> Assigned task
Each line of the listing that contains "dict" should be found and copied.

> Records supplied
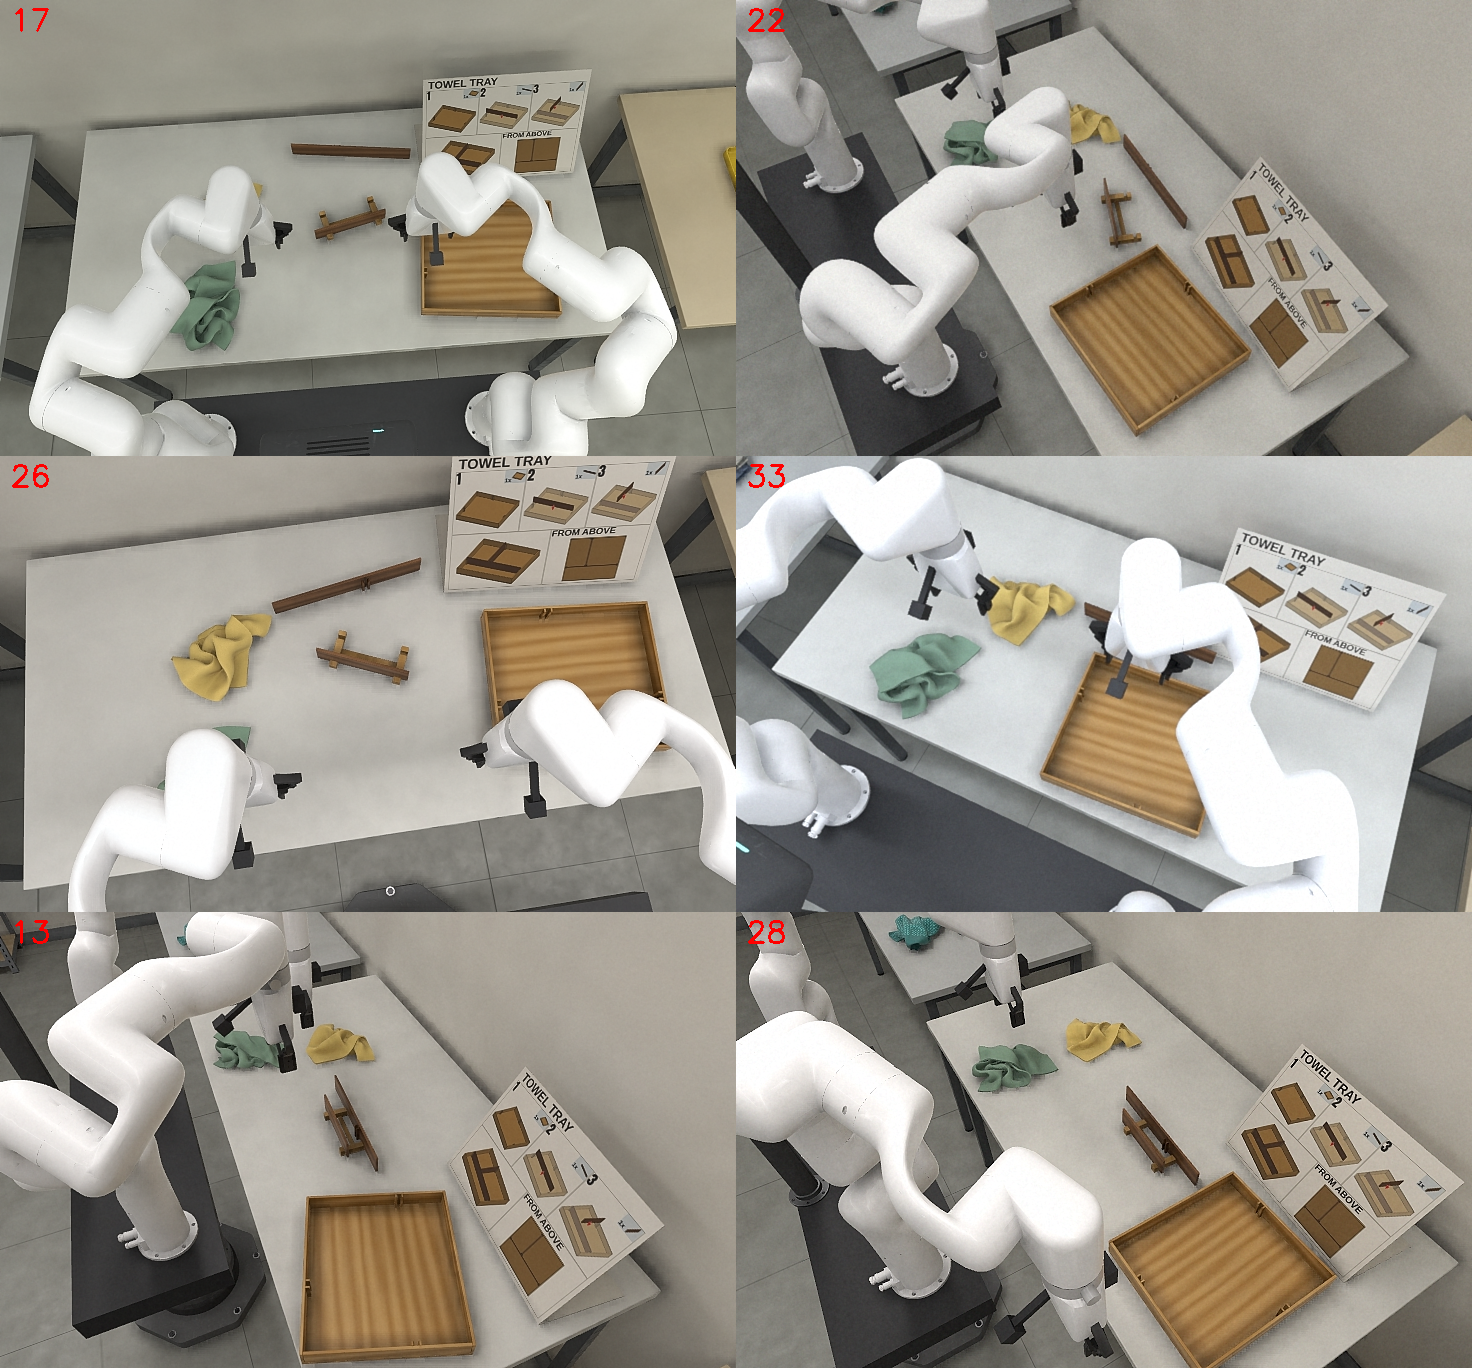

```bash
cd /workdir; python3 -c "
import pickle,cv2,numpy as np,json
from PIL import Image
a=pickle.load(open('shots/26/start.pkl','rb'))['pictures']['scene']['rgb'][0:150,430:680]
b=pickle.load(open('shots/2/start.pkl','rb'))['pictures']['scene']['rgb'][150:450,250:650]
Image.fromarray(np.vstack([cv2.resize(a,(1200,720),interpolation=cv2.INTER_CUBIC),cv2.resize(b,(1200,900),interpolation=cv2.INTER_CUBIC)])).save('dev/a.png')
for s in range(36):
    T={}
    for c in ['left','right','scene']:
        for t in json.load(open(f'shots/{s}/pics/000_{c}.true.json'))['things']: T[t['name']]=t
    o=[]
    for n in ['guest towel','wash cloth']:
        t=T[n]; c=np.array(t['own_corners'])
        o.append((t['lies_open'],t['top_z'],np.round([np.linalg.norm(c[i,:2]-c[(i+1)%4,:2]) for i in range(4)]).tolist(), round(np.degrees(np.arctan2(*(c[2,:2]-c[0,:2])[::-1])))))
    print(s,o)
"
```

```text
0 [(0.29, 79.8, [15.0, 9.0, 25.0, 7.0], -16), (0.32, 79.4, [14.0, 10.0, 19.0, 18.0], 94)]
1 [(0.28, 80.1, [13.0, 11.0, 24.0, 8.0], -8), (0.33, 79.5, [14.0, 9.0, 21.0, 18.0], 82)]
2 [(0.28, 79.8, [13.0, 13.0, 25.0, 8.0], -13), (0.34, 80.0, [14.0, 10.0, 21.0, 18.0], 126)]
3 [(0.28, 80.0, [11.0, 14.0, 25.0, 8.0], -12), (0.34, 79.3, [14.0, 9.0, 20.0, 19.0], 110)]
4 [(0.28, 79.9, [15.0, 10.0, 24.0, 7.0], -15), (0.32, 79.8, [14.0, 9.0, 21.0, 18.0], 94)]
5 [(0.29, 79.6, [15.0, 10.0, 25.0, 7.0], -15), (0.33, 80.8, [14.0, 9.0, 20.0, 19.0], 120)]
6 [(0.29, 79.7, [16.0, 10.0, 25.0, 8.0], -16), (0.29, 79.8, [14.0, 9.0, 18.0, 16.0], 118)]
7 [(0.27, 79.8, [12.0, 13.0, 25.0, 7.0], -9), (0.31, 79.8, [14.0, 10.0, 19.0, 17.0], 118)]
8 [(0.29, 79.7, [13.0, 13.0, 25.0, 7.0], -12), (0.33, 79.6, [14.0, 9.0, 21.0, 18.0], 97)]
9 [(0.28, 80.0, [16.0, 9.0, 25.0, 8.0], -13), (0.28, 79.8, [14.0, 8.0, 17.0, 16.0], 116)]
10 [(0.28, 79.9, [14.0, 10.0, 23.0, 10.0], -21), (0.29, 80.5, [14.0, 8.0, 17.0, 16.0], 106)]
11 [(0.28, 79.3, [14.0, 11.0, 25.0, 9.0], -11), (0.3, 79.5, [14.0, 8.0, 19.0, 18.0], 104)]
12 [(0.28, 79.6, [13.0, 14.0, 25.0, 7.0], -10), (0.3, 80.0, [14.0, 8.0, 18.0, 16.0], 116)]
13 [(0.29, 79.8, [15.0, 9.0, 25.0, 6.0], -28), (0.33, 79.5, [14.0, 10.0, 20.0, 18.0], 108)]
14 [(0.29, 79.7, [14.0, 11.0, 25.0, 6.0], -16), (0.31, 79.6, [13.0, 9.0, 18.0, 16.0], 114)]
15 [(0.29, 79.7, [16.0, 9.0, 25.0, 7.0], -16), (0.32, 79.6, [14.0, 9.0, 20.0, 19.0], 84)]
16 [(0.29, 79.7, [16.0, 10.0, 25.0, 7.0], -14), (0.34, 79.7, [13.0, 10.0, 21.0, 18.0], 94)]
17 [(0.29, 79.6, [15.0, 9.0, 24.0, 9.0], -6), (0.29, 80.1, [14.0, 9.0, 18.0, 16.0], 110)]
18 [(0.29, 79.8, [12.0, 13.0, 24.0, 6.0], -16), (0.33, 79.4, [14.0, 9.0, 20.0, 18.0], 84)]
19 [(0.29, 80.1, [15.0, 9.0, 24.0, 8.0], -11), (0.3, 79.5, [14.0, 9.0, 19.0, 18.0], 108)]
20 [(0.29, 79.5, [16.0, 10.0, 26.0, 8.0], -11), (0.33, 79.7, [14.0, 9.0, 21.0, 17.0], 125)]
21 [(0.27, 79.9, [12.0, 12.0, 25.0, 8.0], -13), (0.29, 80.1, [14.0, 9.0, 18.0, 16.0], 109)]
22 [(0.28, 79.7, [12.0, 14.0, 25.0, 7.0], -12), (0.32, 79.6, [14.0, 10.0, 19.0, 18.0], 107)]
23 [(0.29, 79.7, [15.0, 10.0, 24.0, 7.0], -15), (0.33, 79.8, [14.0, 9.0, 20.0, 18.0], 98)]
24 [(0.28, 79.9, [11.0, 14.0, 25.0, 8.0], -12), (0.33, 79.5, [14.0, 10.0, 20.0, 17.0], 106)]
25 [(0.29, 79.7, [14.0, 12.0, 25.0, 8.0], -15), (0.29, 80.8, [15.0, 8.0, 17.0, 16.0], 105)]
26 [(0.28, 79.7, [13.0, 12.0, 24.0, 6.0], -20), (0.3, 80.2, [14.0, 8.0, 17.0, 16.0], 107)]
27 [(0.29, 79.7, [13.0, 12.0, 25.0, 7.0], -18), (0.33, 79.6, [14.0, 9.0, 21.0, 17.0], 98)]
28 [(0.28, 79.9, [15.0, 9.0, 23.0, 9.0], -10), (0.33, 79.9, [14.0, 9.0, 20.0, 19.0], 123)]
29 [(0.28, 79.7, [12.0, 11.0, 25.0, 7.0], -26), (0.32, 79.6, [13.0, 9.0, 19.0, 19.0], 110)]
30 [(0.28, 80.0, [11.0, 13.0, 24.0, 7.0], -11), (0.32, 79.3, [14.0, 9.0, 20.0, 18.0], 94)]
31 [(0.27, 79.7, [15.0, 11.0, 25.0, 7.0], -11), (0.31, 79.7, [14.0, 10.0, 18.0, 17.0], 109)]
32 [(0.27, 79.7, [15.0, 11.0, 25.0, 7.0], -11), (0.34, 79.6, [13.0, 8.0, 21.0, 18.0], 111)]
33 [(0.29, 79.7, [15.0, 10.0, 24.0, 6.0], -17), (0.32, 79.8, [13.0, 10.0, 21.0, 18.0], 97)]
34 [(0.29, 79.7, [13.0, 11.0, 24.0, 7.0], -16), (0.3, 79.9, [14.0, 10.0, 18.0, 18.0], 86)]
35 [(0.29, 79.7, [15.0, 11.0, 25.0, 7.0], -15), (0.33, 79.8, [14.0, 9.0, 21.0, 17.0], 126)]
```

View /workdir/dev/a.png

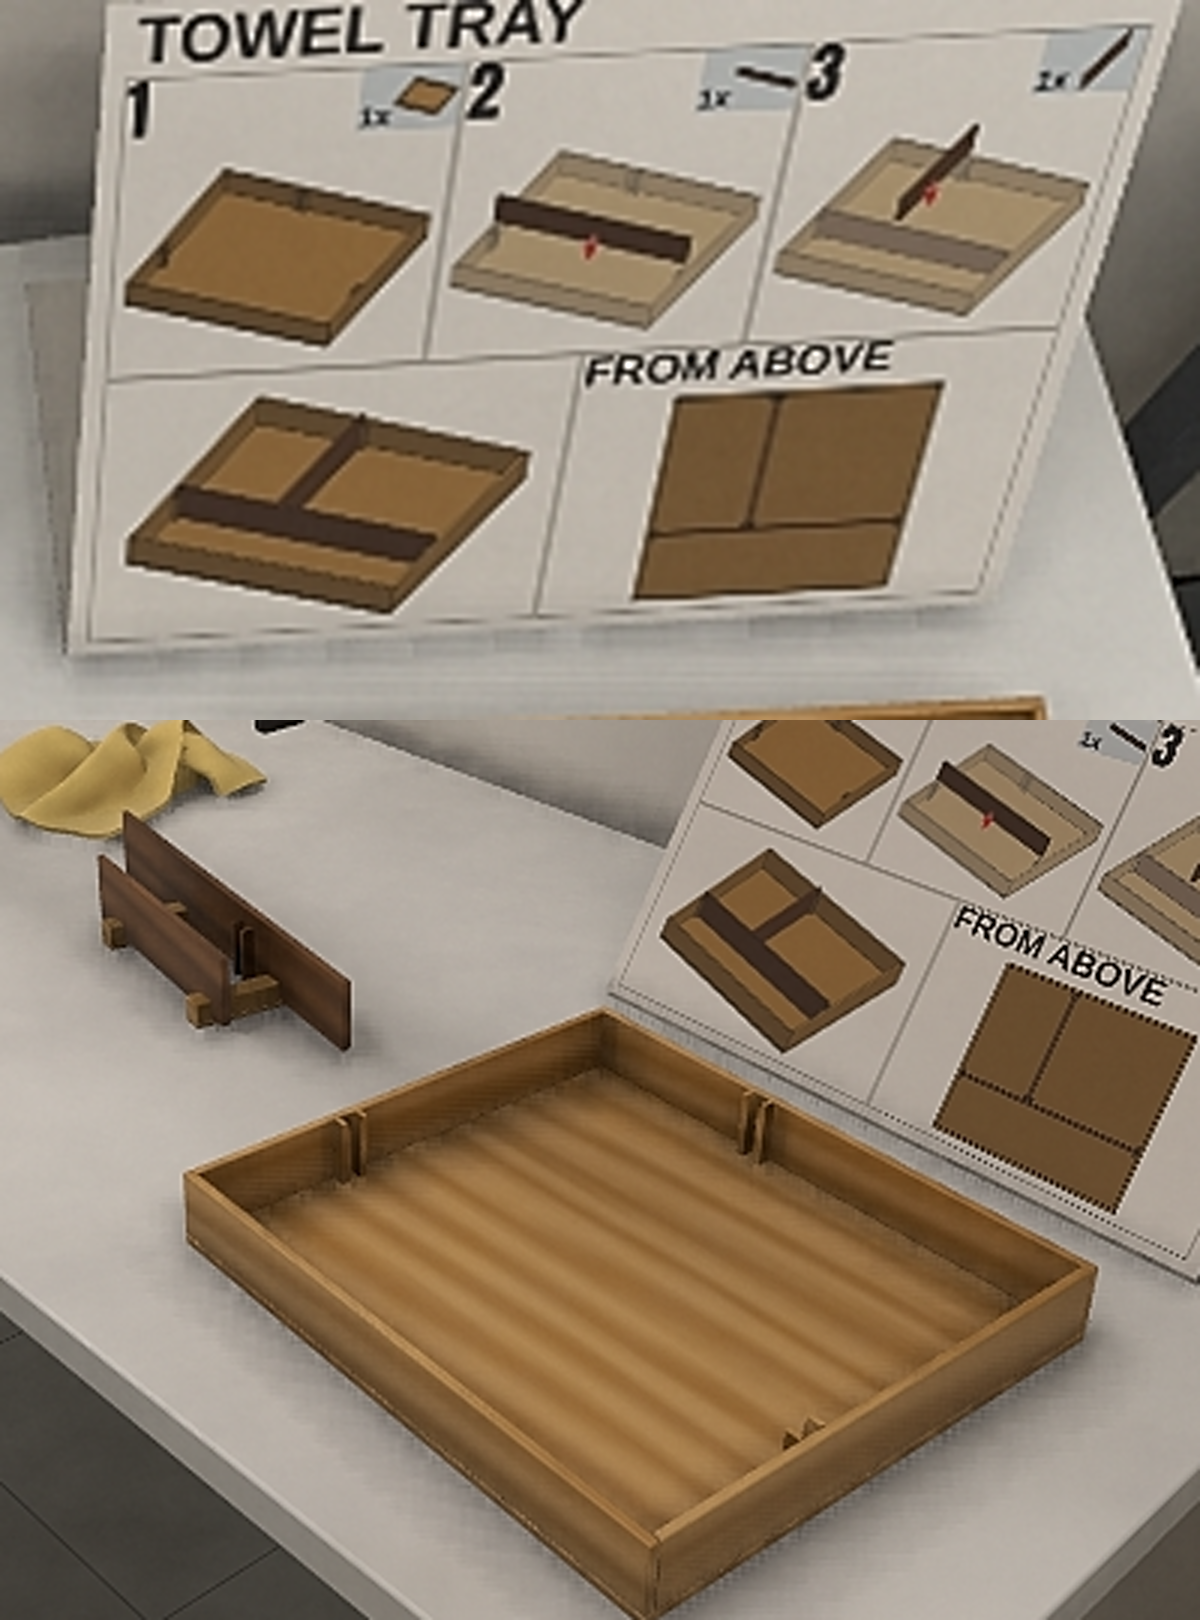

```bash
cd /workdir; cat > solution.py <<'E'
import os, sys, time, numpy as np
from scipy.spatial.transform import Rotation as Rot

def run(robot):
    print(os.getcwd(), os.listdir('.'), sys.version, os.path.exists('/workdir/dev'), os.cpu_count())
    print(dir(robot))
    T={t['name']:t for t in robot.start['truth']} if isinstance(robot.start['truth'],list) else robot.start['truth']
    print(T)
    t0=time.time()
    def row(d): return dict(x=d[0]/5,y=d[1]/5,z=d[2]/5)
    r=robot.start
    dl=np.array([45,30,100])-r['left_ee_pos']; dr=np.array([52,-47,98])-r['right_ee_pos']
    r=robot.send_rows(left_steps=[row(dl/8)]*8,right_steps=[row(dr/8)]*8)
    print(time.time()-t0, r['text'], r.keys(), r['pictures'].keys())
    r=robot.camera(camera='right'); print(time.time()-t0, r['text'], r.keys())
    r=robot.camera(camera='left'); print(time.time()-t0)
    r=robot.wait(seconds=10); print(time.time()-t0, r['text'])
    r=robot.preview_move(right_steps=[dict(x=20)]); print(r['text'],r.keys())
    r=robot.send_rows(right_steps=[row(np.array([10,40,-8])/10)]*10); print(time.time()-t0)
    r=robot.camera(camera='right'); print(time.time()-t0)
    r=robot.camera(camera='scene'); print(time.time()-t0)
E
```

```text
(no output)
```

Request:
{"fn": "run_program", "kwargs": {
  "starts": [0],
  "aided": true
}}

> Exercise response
    def row(d): return dict(x=d[0]/5,y=d[1]/5,z=d[2]/5)
    r=robot.preview_move(right_steps=[dict(x=20)]); print(r['text'],r.keys())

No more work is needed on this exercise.